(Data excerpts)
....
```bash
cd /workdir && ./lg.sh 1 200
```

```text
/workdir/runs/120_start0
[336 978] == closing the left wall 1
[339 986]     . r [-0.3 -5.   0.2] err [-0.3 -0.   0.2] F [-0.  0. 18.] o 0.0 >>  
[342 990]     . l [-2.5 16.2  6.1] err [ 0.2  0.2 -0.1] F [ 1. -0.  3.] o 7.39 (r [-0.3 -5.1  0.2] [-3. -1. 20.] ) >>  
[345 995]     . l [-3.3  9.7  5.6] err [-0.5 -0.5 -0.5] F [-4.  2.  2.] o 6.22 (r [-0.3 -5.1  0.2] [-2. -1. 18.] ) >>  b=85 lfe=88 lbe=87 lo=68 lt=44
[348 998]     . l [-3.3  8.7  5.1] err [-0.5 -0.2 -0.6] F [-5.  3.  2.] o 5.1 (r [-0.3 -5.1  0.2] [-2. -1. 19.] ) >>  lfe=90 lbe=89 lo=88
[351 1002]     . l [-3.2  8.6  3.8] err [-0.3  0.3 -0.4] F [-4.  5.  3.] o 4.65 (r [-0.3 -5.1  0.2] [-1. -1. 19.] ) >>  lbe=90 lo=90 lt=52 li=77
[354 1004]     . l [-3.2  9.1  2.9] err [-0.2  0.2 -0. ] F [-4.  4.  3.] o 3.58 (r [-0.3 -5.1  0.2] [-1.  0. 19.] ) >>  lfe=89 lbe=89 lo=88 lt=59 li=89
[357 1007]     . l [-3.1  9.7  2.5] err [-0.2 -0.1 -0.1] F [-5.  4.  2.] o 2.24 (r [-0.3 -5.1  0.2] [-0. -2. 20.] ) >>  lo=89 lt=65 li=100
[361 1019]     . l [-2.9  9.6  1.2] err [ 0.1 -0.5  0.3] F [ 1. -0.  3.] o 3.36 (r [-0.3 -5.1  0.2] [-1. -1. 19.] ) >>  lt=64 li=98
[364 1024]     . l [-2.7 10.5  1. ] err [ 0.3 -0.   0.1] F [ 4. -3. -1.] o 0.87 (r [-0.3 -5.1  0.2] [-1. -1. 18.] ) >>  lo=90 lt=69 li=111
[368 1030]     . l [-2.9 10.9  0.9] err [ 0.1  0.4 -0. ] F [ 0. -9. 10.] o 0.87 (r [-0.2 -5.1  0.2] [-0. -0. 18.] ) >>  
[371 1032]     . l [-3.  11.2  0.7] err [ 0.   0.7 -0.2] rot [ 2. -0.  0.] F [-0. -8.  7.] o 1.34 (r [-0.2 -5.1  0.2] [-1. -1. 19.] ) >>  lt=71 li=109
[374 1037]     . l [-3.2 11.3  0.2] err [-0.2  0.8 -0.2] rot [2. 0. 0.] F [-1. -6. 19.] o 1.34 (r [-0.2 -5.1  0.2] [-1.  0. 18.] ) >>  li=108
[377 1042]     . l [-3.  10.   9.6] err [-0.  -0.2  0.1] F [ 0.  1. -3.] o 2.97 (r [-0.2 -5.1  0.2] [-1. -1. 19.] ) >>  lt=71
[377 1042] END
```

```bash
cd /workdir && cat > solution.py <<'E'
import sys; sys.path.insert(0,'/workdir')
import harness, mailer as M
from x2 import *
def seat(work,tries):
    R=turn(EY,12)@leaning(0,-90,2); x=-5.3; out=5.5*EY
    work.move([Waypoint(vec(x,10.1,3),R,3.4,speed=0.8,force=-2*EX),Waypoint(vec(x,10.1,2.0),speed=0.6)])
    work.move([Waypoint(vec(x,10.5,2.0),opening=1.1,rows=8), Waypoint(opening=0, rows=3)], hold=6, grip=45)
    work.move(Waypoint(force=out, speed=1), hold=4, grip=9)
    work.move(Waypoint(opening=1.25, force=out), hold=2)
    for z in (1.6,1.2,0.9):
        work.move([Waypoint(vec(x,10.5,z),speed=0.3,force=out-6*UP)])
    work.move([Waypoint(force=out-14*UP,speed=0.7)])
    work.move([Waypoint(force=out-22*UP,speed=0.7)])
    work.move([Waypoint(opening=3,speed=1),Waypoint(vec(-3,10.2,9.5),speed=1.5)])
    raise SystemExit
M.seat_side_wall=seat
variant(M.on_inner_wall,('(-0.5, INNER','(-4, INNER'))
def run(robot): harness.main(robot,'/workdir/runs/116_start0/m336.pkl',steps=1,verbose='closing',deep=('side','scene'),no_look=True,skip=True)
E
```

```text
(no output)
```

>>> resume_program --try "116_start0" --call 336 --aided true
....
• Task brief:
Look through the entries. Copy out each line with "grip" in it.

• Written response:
    work.move([Waypoint(vec(x,10.5,2.0),opening=1.1,rows=8), Waypoint(opening=0, rows=3)], hold=6, grip=45)
    work.move(Waypoint(force=out, speed=1), hold=4, grip=9)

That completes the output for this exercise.